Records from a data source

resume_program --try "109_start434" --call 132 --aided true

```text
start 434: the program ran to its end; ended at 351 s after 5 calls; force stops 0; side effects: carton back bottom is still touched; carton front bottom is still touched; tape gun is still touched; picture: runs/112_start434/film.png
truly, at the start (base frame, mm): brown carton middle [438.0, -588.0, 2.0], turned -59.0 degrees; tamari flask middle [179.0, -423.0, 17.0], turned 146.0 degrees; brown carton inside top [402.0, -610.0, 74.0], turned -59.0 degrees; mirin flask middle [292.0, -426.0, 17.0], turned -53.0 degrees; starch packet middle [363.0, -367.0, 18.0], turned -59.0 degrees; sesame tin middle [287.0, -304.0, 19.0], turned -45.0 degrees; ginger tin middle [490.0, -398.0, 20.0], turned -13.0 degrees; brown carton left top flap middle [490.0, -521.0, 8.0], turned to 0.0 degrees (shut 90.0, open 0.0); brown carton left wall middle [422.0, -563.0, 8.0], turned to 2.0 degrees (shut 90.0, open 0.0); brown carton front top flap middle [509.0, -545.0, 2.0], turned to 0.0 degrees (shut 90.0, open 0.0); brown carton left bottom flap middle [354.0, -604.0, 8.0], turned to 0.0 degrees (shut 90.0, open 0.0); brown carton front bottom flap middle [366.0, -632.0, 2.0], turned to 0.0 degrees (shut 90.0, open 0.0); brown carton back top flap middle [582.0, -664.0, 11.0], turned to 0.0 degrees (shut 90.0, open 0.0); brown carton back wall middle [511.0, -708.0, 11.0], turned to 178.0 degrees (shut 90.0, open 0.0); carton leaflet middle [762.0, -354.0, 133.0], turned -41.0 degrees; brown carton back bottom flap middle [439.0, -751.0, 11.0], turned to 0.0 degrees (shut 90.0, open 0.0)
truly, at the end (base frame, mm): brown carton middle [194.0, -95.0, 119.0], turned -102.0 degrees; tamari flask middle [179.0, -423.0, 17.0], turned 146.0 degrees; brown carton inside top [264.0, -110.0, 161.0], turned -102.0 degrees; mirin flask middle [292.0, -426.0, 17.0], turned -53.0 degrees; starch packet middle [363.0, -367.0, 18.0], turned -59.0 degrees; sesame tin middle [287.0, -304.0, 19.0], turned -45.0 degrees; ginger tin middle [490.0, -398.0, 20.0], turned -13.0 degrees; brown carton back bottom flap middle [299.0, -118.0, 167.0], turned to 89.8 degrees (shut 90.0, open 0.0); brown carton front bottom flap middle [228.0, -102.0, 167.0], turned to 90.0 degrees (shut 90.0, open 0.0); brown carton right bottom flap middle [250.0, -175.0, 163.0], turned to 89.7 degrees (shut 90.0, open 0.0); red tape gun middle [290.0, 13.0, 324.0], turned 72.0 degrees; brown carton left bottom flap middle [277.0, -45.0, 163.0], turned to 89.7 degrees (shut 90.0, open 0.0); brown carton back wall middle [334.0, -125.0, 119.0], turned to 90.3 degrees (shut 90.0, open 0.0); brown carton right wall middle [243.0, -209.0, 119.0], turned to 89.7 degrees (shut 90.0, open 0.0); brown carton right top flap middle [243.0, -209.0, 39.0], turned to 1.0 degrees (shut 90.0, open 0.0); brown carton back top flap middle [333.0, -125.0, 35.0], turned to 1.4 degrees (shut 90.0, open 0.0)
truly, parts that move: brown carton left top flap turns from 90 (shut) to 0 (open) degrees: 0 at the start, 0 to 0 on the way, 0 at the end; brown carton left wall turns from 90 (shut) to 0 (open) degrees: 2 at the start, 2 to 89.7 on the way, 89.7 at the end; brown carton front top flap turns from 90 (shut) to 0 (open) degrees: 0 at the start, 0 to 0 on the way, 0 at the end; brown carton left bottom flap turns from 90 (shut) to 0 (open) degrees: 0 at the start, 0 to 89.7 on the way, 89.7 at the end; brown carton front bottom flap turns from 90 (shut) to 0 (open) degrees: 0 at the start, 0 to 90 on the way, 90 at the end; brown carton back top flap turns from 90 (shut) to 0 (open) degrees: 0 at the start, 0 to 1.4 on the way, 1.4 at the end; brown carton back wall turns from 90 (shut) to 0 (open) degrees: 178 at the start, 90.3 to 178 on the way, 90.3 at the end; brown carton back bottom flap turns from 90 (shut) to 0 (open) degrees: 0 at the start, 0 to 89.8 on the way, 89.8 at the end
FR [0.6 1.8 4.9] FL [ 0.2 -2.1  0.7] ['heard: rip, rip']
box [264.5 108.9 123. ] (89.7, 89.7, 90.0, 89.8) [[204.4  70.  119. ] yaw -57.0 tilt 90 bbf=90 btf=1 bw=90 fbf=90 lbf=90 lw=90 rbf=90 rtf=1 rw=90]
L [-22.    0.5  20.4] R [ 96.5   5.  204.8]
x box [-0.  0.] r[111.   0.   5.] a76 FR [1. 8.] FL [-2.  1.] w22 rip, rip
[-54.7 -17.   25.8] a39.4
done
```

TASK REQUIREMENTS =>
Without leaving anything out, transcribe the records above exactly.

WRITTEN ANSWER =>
resume_program --try "109_start434" --call 132 --aided true

```text
start 434: the program ran to its end; ended at 351 s after 5 calls; force stops 0; side effects: carton back bottom is still touched; carton front bottom is still touched; tape gun is still touched; picture: runs/112_start434/film.png
truly, at the start (base frame, mm): brown carton middle [438.0, -588.0, 2.0], turned -59.0 degrees; tamari flask middle [179.0, -423.0, 17.0], turned 146.0 degrees; brown carton inside top [402.0, -610.0, 74.0], turned -59.0 degrees; mirin flask middle [292.0, -426.0, 17.0], turned -53.0 degrees; starch packet middle [363.0, -367.0, 18.0], turned -59.0 degrees; sesame tin middle [287.0, -304.0, 19.0], turned -45.0 degrees; ginger tin middle [490.0, -398.0, 20.0], turned -13.0 degrees; brown carton left top flap middle [490.0, -521.0, 8.0], turned to 0.0 degrees (shut 90.0, open 0.0); brown carton left wall middle [422.0, -563.0, 8.0], turned to 2.0 degrees (shut 90.0, open 0.0); brown carton front top flap middle [509.0, -545.0, 2.0], turned to 0.0 degrees (shut 90.0, open 0.0); brown carton left bottom flap middle [354.0, -604.0, 8.0], turned to 0.0 degrees (shut 90.0, open 0.0); brown carton front bottom flap middle [366.0, -632.0, 2.0], turned to 0.0 degrees (shut 90.0, open 0.0); brown carton back top flap middle [582.0, -664.0, 11.0], turned to 0.0 degrees (shut 90.0, open 0.0); brown carton back wall middle [511.0, -708.0, 11.0], turned to 178.0 degrees (shut 90.0, open 0.0); carton leaflet middle [762.0, -354.0, 133.0], turned -41.0 degrees; brown carton back bottom flap middle [439.0, -751.0, 11.0], turned to 0.0 degrees (shut 90.0, open 0.0)
truly, at the end (base frame, mm): brown carton middle [194.0, -95.0, 119.0], turned -102.0 degrees; tamari flask middle [179.0, -423.0, 17.0], turned 146.0 degrees; brown carton inside top [264.0, -110.0, 161.0], turned -102.0 degrees; mirin flask middle [292.0, -426.0, 17.0], turned -53.0 degrees; starch packet middle [363.0, -367.0, 18.0], turned -59.0 degrees; sesame tin middle [287.0, -304.0, 19.0], turned -45.0 degrees; ginger tin middle [490.0, -398.0, 20.0], turned -13.0 degrees; brown carton back bottom flap middle [299.0, -118.0, 167.0], turned to 89.8 degrees (shut 90.0, open 0.0); brown carton front bottom flap middle [228.0, -102.0, 167.0], turned to 90.0 degrees (shut 90.0, open 0.0); brown carton right bottom flap middle [250.0, -175.0, 163.0], turned to 89.7 degrees (shut 90.0, open 0.0); red tape gun middle [290.0, 13.0, 324.0], turned 72.0 degrees; brown carton left bottom flap middle [277.0, -45.0, 163.0], turned to 89.7 degrees (shut 90.0, open 0.0); brown carton back wall middle [334.0, -125.0, 119.0], turned to 90.3 degrees (shut 90.0, open 0.0); brown carton right wall middle [243.0, -209.0, 119.0], turned to 89.7 degrees (shut 90.0, open 0.0); brown carton right top flap middle [243.0, -209.0, 39.0], turned to 1.0 degrees (shut 90.0, open 0.0); brown carton back top flap middle [333.0, -125.0, 35.0], turned to 1.4 degrees (shut 90.0, open 0.0)
truly, parts that move: brown carton left top flap turns from 90 (shut) to 0 (open) degrees: 0 at the start, 0 to 0 on the way, 0 at the end; brown carton left wall turns from 90 (shut) to 0 (open) degrees: 2 at the start, 2 to 89.7 on the way, 89.7 at the end; brown carton front top flap turns from 90 (shut) to 0 (open) degrees: 0 at the start, 0 to 0 on the way, 0 at the end; brown carton left bottom flap turns from 90 (shut) to 0 (open) degrees: 0 at the start, 0 to 89.7 on the way, 89.7 at the end; brown carton front bottom flap turns from 90 (shut) to 0 (open) degrees: 0 at the start, 0 to 90 on the way, 90 at the end; brown carton back top flap turns from 90 (shut) to 0 (open) degrees: 0 at the start, 0 to 1.4 on the way, 1.4 at the end; brown carton back wall turns from 90 (shut) to 0 (open) degrees: 178 at the start, 90.3 to 178 on the way, 90.3 at the end; brown carton back bottom flap turns from 90 (shut) to 0 (open) degrees: 0 at the start, 0 to 89.8 on the way, 89.8 at the end
FR [0.6 1.8 4.9] FL [ 0.2 -2.1  0.7] ['heard: rip, rip']
box [264.5 108.9 123. ] (89.7, 89.7, 90.0, 89.8) [[204.4  70.  119. ] yaw -57.0 tilt 90 bbf=90 btf=1 bw=90 fbf=90 lbf=90 lw=90 rbf=90 rtf=1 rw=90]
L [-22.    0.5  20.4] R [ 96.5   5.  204.8]
x box [-0.  0.] r[111.   0.   5.] a76 FR [1. 8.] FL [-2.  1.] w22 rip, rip
[-54.7 -17.   25.8] a39.4
done
```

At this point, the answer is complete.